Jakob Dylan and Three Legs


I never really liked the Wallflowers, but Dylan the Younger has always had two things going for him as far as I’m concerned, his gruffy shaggy dog and  the hippity-hop sized balls required to pursue a career in music knowing he’d sing a note without being compared unfavorably to his dad (or the nearly as admirable delusional thinking needed to tell himself that wouldn’t happen). His new band, Three Legs, which today features Neko Case and Kelly Hogan (no, you’re thinking of Brooke Hogan) singing back up, is more country flavored than the Wallflowers, and it suits him.
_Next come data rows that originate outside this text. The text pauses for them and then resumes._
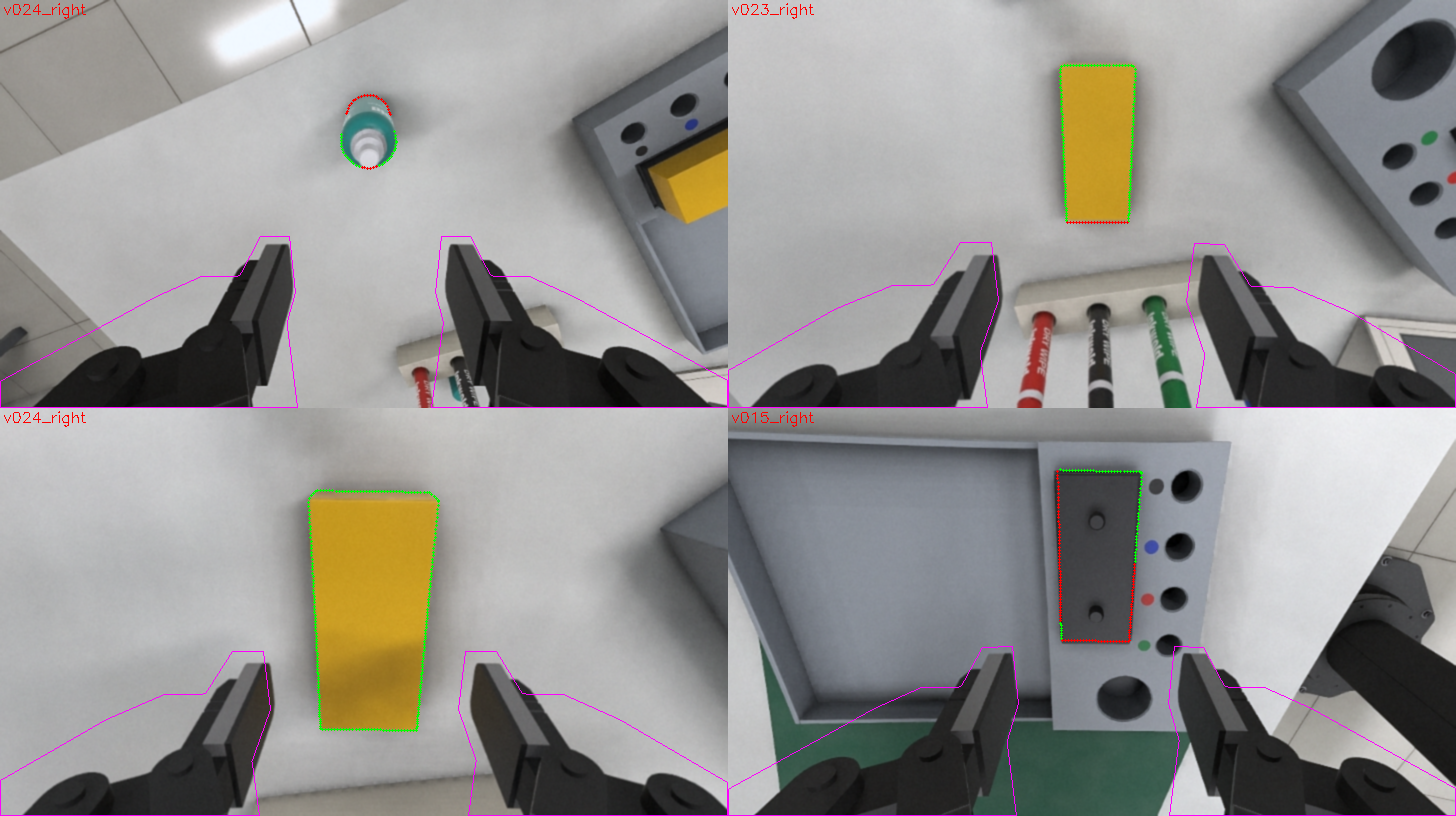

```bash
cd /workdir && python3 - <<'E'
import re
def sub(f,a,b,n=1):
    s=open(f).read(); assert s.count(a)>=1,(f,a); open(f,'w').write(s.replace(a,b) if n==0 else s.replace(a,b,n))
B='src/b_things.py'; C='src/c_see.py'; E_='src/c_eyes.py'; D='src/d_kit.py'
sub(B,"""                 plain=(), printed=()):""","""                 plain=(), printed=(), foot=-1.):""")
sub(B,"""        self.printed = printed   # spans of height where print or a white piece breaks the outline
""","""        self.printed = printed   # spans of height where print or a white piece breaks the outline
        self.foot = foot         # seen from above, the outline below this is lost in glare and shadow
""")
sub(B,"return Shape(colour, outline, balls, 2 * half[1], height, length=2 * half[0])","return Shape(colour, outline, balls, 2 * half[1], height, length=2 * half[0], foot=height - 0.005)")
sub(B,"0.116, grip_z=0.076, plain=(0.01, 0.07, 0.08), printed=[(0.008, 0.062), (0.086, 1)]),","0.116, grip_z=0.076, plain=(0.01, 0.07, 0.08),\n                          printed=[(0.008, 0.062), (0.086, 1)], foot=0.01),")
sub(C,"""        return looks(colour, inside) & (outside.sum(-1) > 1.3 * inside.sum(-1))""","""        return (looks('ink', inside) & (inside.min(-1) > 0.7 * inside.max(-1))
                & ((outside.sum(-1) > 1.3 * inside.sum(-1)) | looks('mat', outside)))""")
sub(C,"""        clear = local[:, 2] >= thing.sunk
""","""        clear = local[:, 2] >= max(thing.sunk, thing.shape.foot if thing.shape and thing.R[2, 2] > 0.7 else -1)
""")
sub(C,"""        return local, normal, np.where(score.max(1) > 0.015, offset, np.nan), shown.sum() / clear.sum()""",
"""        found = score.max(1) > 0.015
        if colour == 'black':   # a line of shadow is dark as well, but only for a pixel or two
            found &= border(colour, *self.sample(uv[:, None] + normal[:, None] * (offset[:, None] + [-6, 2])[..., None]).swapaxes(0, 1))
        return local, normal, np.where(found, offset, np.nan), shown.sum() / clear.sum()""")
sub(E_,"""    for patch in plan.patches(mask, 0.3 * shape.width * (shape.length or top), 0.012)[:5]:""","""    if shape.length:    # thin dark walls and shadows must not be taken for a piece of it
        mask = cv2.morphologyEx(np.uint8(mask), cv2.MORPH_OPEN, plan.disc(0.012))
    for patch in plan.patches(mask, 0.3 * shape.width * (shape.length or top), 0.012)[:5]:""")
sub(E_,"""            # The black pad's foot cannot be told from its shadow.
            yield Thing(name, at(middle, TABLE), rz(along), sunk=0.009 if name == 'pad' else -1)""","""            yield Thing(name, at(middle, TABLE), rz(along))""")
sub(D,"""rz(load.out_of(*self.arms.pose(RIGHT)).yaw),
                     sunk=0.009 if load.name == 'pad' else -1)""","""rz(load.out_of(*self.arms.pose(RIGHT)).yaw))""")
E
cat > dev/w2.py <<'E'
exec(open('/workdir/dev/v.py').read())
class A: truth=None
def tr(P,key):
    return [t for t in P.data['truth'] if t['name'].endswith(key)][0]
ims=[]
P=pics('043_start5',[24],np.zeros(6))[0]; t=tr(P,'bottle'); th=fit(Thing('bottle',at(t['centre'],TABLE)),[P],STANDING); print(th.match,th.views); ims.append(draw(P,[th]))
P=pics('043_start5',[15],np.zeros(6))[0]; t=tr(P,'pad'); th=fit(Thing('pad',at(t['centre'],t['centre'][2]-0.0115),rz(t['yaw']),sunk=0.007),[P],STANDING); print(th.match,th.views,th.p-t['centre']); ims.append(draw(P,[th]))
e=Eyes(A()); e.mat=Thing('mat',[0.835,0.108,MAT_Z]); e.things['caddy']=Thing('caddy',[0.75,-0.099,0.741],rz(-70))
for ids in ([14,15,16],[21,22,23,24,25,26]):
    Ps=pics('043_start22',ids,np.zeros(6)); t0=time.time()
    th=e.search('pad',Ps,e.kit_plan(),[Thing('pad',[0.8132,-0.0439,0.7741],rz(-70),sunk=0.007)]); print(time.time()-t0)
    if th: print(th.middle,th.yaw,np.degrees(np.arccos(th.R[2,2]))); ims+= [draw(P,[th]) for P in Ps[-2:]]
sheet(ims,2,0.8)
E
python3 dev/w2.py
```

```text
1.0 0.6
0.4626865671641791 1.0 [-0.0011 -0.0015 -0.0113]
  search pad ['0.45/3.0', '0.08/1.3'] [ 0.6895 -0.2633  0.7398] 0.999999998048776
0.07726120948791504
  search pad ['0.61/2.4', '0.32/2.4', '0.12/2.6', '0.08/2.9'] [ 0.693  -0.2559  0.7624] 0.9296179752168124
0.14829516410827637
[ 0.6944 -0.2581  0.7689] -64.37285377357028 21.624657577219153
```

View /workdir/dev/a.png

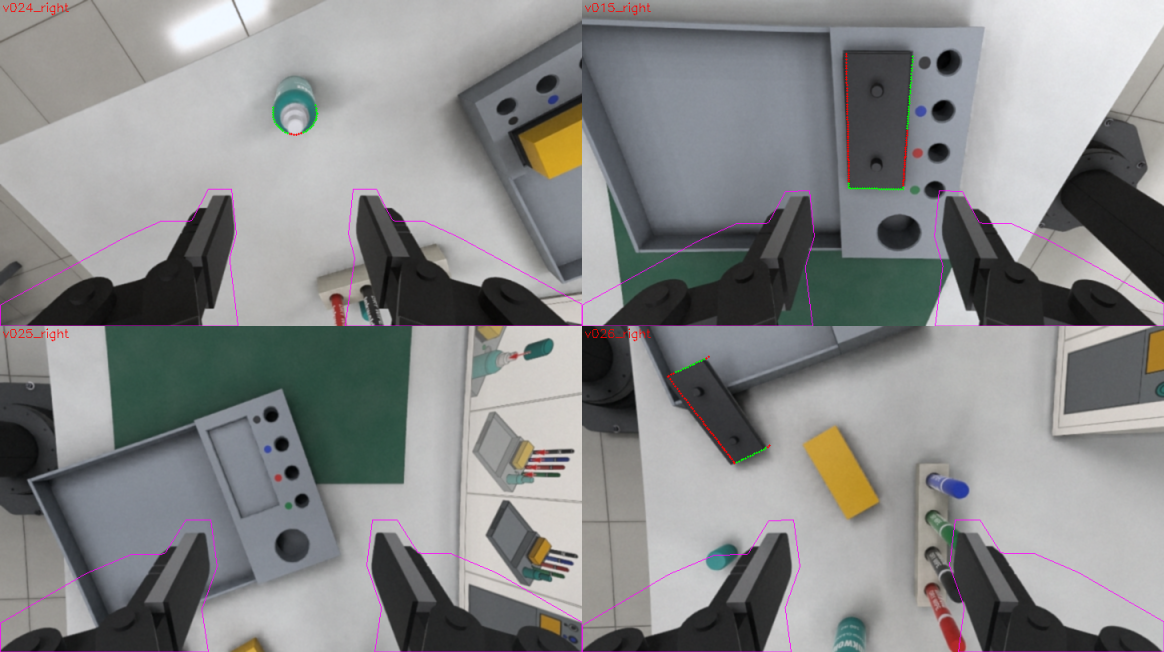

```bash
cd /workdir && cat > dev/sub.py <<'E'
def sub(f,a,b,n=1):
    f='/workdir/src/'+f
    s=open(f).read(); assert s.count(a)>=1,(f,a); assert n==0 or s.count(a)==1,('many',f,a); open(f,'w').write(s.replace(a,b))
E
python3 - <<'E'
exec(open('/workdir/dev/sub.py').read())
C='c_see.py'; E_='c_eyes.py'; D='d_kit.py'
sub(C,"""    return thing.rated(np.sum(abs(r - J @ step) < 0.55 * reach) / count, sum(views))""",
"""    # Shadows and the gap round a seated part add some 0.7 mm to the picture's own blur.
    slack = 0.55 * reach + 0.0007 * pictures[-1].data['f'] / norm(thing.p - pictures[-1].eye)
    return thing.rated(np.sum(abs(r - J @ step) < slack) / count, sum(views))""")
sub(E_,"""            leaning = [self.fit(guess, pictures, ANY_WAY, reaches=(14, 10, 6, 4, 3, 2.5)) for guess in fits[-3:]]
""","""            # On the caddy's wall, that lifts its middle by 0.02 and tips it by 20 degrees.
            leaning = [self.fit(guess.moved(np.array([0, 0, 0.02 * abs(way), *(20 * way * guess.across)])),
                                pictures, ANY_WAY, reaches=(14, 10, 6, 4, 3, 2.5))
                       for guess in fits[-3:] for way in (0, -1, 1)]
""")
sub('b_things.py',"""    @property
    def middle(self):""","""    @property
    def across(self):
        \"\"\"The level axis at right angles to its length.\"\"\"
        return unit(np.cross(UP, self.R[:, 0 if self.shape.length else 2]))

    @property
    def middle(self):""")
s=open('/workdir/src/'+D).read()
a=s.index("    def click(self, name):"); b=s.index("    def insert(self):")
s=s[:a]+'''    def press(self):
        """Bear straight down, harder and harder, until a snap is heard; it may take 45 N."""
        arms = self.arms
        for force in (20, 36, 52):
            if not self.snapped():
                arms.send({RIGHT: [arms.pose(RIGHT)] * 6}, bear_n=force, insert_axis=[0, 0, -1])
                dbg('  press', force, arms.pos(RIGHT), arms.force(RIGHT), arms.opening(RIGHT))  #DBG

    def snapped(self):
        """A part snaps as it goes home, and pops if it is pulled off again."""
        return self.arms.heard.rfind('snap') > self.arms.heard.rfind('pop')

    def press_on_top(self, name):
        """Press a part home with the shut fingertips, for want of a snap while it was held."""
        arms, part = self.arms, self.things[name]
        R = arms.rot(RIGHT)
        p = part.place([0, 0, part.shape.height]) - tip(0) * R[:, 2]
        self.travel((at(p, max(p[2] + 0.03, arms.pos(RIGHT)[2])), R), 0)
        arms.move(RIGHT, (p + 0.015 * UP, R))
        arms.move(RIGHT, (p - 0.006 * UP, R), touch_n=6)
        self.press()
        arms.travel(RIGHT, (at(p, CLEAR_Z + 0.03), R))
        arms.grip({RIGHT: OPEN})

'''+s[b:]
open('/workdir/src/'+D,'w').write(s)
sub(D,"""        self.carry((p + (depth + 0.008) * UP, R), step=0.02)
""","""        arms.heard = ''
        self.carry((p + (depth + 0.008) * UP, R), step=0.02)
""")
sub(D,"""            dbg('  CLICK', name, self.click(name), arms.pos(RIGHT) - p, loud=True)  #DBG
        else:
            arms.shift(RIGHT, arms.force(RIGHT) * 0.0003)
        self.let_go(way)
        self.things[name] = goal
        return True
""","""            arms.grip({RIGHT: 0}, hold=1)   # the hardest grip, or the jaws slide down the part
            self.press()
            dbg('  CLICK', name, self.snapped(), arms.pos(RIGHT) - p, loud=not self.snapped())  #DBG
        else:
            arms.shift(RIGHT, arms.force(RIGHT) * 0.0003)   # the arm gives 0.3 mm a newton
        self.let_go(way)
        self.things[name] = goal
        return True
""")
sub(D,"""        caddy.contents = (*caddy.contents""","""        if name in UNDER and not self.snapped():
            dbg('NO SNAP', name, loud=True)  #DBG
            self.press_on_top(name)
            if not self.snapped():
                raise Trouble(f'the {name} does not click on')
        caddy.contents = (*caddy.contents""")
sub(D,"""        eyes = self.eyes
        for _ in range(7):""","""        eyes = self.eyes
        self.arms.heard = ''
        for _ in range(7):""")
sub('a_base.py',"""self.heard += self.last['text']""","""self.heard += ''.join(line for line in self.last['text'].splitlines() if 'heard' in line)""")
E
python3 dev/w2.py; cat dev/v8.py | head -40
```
His upcoming album, Women & Country might win him a few new fans even, if he can get past not only the rank scent of music industry nepotism but the ’90s few-hit-wonder stigma, but the fact is he’s not a very good lyricist, which is distracting considering the singer-songwriter friendly genres he gravitates toward, all genetic considerations aside. “Nothing But the Whole Wide World” and “Smile When You Call Me That” more than listenable, but its slight tweaking on clichés (Dylan’s favorite technique as far as I can tell) might not get him past open-mic night if he changed his last name.  This is only exacerbated by the fact that he’s got Case, an insanely talented vocalist and one of the most exciting current singer-songwriters working standing not a dozen feet away from him singing back up and she’s been almost entirely relegated to punctuating the hooks with “oohs” and “ahhs.” It’s like an NFL team signing Tom Brady as a dedicated deep-snapper.